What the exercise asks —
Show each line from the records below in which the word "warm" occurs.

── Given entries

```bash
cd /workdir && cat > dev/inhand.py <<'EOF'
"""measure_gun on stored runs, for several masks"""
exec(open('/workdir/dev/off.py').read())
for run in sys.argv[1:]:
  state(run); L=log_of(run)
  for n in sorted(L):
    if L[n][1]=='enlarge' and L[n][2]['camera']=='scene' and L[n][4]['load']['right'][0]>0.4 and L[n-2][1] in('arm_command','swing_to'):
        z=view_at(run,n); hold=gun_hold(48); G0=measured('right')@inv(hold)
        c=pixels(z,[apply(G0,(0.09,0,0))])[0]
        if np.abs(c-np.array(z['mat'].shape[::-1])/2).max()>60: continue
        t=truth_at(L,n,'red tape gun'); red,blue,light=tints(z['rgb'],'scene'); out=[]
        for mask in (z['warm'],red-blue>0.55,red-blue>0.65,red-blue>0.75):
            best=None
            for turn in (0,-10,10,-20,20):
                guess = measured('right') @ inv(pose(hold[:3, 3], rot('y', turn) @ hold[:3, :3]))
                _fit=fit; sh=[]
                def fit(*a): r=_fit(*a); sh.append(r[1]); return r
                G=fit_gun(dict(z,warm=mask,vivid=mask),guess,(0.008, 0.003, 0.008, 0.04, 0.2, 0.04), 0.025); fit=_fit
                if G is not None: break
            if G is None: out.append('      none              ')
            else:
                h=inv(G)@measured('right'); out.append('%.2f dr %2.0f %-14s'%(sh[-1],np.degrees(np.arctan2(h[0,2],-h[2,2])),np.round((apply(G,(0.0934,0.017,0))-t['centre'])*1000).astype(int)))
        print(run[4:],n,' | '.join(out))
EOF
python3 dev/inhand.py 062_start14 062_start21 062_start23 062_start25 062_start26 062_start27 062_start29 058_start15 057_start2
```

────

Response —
        for mask in (z['warm'],red-blue>0.55,red-blue>0.65,red-blue>0.75):
                G=fit_gun(dict(z,warm=mask,vivid=mask),guess,(0.008, 0.003, 0.008, 0.04, 0.2, 0.04), 0.025); fit=_fit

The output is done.